Caught like rabbits in headlights, paralysed by the surges in electoral support for far-right nativists, they forever caution against ‘backlash’ and stirring white resentment through policies of ‘positive discrimination’. The best they can do is trot out feeble platitudes about the virtues of ‘mainstreaming’ – a term which has been distorted into an excuse to do nothing that might actually make a difference.

From another time and another place, Martin Luther King noted with some regret that the great stumbling block in the stride toward Black freedom is not the Klansman, but the white moderate, “who paternalistically believes he can set the timetable for another man's freedom; who lives by a mythical concept of time and who constantly advises the Negro to wait for a ‘more convenient season’.” King’s frustration with “shallow understanding from people of good will” and their lukewarm acceptance, was compounded by the disappointment that so few white people had “the vision to see that injustice must be rooted out by strong, persistent and determined action.”  

Emancipatory politics beyond 2020  

This is not a counsel of despair, rather a call to action for all right-minded people. Combating anti-Roma racism must be at the heart of all struggles against injustice, social inequality and discrimination. The cause of Roma rights needs to be embraced by all who campaign for human rights and against discrimination, by all who champion a democratic politics of hope not hate.   

Before the lockdown, Hungarian Roma took to the streets of Budapest in antifascist demonstrations and to lead protests against Prime Minister Orbán and his campaign to stir up anti-Roma sentiment and undermine a court ruling on school segregation. The Roma have been further vindicated by the victory in the Supreme Court. It has been 20 years since the first Romani-led grass-roots school desegregation campaigns began in Bulgaria, Hungary and Romania. Years of community-based activism, combined with strategic litigation and advocacy campaigns forever changed the terms of the debate. 

From a time when faux liberals cautioned Roma activists against being too ‘confrontational’ or even using the word ‘desegregation’, this demand is now part of the mainstream European policy agenda; has been vindicated repeatedly in the European Court of Human Rights; and is the subject of ongoing EU infringements against three member states. 

However, the fact that in 2020, Roma have to take to the streets to protest against this abuse of their children’s basic human rights gives a sense of just how asymmetric and protracted is the struggle against anti-Roma racism in the nation states of modern Europe. 

The renewed willingness of increasing numbers of Roma to get up, stand up, and protest in cities across Europe sends a clear message to all, as societies edge towards a new normal and people get outdoors again: racism must be confronted on the streets, in the media, the arts, the courts and the legislatures.
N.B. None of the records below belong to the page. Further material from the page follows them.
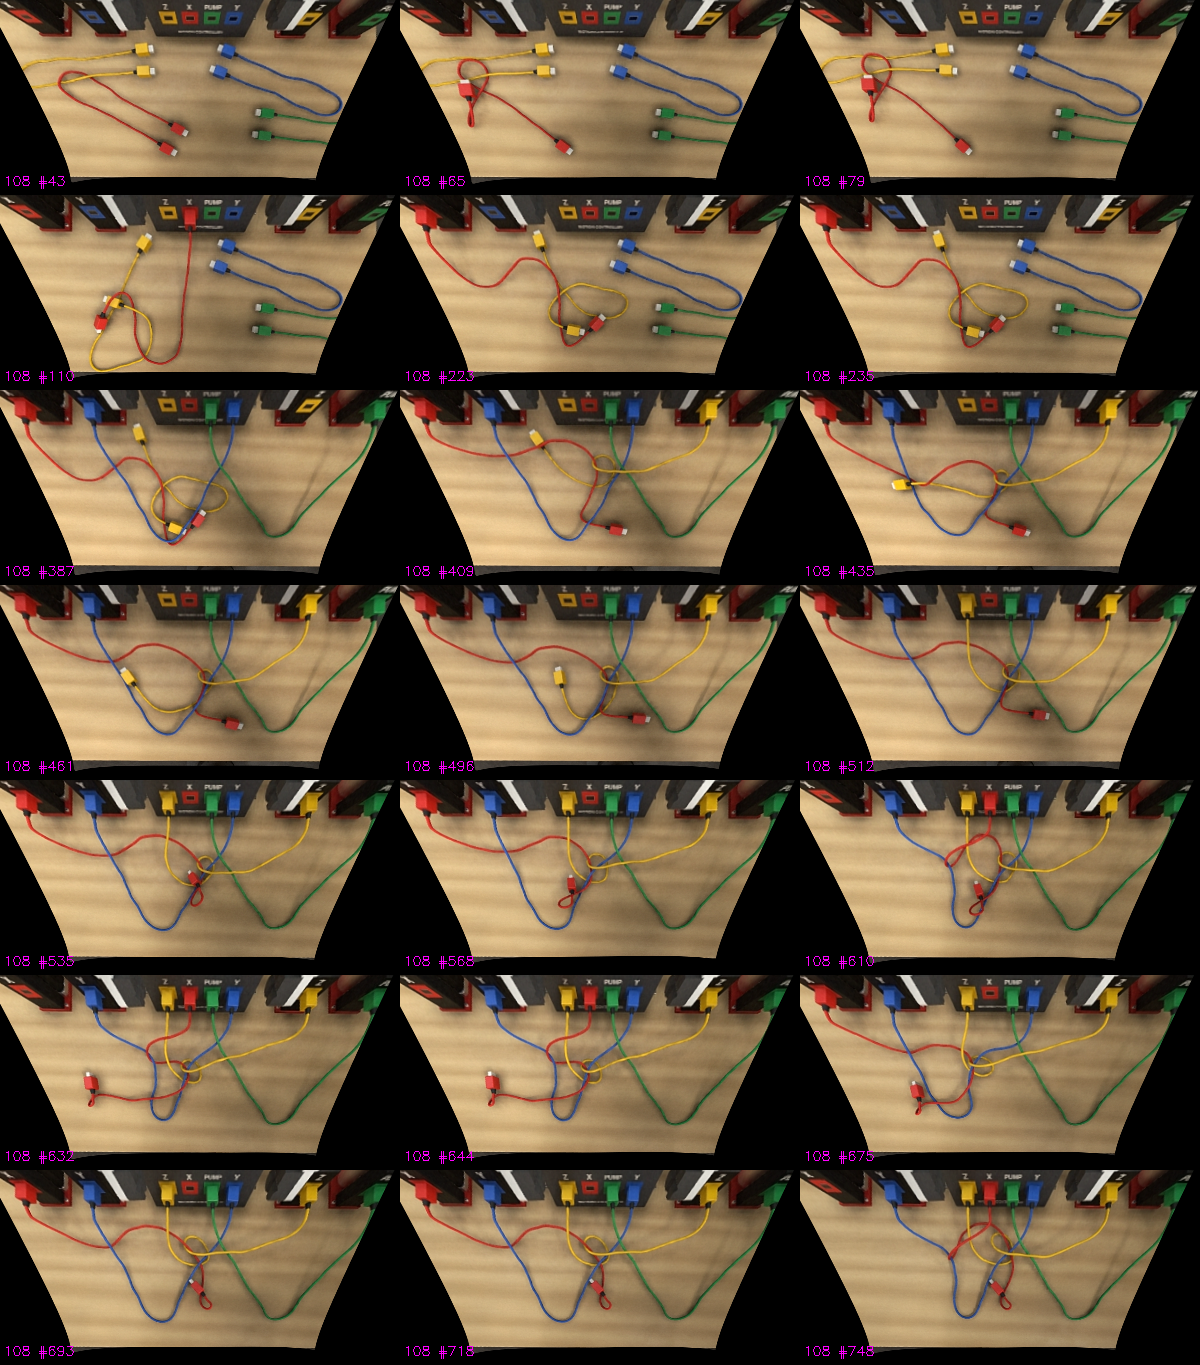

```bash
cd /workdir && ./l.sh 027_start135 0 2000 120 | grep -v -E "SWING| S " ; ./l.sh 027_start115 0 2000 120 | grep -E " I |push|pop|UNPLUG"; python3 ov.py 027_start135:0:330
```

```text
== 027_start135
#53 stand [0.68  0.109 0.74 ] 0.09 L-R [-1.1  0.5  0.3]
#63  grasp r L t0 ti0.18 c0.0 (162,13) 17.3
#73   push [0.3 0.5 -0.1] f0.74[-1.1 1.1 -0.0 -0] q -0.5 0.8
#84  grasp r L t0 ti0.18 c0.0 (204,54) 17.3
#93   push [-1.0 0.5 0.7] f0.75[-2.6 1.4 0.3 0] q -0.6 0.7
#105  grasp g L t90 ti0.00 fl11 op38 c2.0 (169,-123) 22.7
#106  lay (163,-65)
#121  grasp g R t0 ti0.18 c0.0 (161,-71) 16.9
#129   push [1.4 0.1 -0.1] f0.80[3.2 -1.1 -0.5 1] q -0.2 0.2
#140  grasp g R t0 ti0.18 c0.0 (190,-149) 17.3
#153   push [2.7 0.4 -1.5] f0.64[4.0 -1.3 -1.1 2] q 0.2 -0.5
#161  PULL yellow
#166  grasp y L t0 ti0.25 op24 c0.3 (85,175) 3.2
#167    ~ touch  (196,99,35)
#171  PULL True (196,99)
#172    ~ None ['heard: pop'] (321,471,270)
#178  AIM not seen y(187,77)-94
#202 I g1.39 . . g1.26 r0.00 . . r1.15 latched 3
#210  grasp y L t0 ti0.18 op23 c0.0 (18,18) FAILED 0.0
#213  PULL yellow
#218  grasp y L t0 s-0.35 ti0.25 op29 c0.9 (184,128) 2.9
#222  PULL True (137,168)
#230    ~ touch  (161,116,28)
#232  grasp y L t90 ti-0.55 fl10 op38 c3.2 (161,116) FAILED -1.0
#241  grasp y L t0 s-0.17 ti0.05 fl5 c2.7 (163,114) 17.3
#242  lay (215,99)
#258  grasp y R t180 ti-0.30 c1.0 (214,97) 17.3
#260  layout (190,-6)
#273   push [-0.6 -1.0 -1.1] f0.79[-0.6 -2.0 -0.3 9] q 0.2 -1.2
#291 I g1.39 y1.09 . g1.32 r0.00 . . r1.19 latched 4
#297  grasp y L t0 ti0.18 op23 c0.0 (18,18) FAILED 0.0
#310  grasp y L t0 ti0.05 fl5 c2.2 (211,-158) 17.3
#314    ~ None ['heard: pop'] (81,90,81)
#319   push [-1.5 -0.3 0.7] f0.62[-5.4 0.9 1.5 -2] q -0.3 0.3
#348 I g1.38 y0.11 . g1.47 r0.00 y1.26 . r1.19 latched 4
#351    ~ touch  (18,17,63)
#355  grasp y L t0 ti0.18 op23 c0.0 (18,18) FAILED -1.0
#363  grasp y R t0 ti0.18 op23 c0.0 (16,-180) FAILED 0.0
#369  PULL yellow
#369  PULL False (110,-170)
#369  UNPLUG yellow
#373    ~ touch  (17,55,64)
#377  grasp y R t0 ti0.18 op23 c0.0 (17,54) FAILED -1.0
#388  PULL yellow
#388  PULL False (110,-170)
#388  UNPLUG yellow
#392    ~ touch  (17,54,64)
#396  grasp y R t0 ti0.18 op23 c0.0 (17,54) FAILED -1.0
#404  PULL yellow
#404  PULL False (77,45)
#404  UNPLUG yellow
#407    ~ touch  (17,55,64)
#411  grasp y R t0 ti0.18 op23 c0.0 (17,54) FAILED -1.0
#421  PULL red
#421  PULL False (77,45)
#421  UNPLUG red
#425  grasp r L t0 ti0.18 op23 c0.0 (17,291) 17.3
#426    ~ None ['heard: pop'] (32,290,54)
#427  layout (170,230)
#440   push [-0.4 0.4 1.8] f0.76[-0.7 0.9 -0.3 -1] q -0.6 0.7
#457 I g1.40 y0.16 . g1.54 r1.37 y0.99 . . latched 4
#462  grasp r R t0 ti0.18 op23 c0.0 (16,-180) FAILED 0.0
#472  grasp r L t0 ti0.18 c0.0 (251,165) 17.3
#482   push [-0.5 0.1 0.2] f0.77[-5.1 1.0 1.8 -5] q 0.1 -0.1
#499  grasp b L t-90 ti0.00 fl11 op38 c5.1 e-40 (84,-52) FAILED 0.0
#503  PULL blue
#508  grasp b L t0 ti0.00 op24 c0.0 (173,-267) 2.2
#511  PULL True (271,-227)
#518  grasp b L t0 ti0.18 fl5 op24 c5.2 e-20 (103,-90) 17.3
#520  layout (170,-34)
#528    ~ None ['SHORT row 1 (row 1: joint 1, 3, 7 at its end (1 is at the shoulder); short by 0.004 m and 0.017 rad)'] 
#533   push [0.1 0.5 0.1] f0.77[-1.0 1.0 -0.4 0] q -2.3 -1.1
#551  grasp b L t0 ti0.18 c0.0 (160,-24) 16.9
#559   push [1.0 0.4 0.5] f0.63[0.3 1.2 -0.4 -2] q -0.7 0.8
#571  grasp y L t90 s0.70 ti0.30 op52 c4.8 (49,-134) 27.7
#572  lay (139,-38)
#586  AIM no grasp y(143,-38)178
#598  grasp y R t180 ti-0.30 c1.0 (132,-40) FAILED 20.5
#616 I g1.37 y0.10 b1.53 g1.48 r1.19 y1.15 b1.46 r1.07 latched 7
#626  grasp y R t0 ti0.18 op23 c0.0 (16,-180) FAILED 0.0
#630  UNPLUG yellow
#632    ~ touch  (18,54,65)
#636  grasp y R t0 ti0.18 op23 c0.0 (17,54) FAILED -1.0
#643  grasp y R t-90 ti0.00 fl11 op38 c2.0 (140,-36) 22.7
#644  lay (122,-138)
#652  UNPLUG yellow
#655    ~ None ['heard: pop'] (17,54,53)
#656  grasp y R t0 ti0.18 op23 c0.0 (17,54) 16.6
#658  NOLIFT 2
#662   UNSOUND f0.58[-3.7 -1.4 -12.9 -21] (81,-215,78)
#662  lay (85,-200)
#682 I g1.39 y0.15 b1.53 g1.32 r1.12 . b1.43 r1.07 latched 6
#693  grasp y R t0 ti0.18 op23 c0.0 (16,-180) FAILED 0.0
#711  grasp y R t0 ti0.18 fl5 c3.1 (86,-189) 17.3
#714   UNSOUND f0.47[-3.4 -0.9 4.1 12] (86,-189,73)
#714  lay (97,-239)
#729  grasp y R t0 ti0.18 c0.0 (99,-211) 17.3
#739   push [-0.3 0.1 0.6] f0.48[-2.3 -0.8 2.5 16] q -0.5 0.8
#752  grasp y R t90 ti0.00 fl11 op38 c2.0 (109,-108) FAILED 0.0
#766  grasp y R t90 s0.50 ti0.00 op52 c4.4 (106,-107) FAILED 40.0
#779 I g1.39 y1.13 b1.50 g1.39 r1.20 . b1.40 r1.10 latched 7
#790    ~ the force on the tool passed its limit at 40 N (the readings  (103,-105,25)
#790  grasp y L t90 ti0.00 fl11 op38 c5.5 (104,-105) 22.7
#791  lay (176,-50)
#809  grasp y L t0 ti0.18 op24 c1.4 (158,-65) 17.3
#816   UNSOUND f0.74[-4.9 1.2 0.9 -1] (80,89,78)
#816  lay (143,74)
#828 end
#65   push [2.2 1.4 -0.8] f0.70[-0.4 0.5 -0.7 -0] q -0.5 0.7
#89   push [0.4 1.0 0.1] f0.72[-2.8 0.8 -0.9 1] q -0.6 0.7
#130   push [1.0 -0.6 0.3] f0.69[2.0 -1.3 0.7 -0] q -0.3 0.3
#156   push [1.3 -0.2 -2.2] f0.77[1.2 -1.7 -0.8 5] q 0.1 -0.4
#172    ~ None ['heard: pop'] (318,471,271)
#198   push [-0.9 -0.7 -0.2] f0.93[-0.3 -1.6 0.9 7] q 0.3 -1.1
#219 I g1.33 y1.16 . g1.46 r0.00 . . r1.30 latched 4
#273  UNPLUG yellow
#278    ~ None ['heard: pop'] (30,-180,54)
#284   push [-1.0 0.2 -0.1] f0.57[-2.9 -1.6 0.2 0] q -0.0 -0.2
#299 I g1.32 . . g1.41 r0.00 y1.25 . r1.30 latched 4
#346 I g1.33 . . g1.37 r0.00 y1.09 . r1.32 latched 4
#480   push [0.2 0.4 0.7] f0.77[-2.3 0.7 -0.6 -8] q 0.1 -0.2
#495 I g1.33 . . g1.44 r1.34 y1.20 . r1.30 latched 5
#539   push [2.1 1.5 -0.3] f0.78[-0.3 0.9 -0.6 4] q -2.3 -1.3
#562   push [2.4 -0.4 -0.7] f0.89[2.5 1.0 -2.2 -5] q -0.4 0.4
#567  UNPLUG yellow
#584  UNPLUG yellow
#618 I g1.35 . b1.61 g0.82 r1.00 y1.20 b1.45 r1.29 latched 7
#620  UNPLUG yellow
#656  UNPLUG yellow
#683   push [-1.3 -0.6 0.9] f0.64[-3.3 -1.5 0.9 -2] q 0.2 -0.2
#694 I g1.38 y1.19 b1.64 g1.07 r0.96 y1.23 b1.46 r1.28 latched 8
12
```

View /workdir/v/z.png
The way forward lies in broad-based mobilisation and everyday solidarity to actively disrupt hate and racism in all its manifestations. 

And this struggle will become more urgent in the post-pandemic recovery, to combat what has been called, with bitter irony, “the last acceptable form of racism in Europe”.  Cornell West reminds us that “love is what justice looks like in public”. When it comes to love and justice, there are no neutrals there. For all right-minded people, now is the time to declare which side are you on?